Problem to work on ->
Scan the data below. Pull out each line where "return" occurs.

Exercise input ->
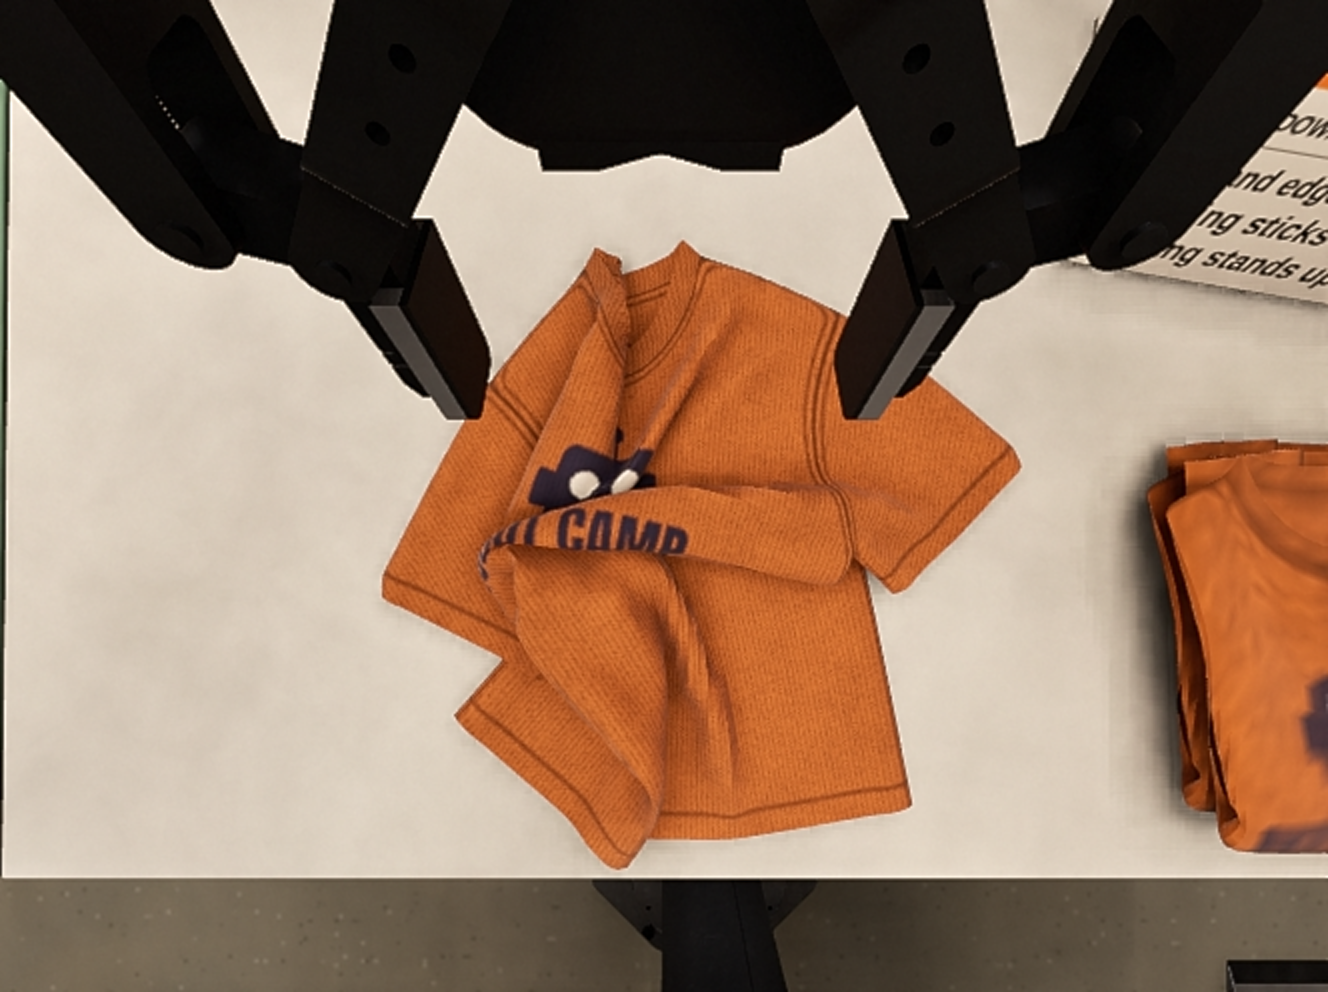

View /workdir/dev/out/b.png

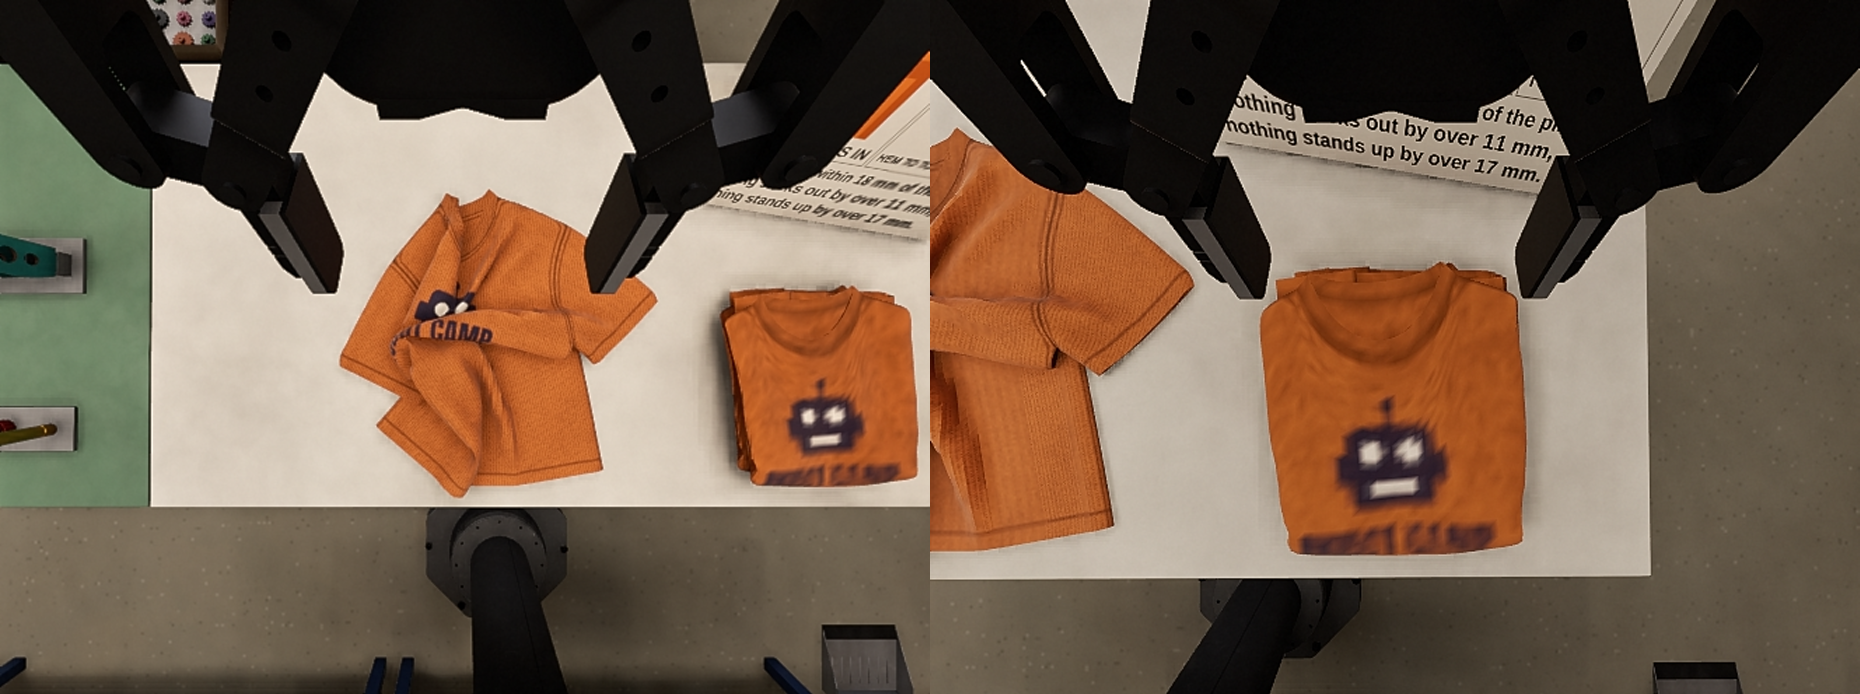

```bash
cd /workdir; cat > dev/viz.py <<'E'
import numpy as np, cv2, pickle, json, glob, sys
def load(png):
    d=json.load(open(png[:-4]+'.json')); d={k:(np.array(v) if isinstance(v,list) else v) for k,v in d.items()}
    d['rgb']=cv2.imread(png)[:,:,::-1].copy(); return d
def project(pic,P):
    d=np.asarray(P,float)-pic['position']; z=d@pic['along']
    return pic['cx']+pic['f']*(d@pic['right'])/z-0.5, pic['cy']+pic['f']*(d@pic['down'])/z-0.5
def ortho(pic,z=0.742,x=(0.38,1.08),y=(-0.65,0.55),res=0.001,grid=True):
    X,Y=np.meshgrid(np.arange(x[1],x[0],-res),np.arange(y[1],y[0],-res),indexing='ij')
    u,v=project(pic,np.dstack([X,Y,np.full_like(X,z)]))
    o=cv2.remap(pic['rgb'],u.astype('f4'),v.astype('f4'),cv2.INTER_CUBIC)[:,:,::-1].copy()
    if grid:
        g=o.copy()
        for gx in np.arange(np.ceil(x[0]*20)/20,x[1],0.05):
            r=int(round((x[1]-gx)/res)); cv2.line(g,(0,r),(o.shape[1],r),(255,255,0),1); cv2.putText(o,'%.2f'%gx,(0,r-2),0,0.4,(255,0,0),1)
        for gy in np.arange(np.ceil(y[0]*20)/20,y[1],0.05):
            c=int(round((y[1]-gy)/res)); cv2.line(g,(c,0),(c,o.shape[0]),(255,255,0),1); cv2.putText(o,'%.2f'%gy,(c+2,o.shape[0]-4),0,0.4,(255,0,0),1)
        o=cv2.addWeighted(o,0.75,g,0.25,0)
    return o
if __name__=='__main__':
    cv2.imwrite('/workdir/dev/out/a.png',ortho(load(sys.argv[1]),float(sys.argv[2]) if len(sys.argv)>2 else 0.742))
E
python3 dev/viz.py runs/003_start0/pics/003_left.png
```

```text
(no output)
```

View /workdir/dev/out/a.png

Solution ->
    d['rgb']=cv2.imread(png)[:,:,::-1].copy(); return d
    return pic['cx']+pic['f']*(d@pic['right'])/z-0.5, pic['cy']+pic['f']*(d@pic['down'])/z-0.5
    return o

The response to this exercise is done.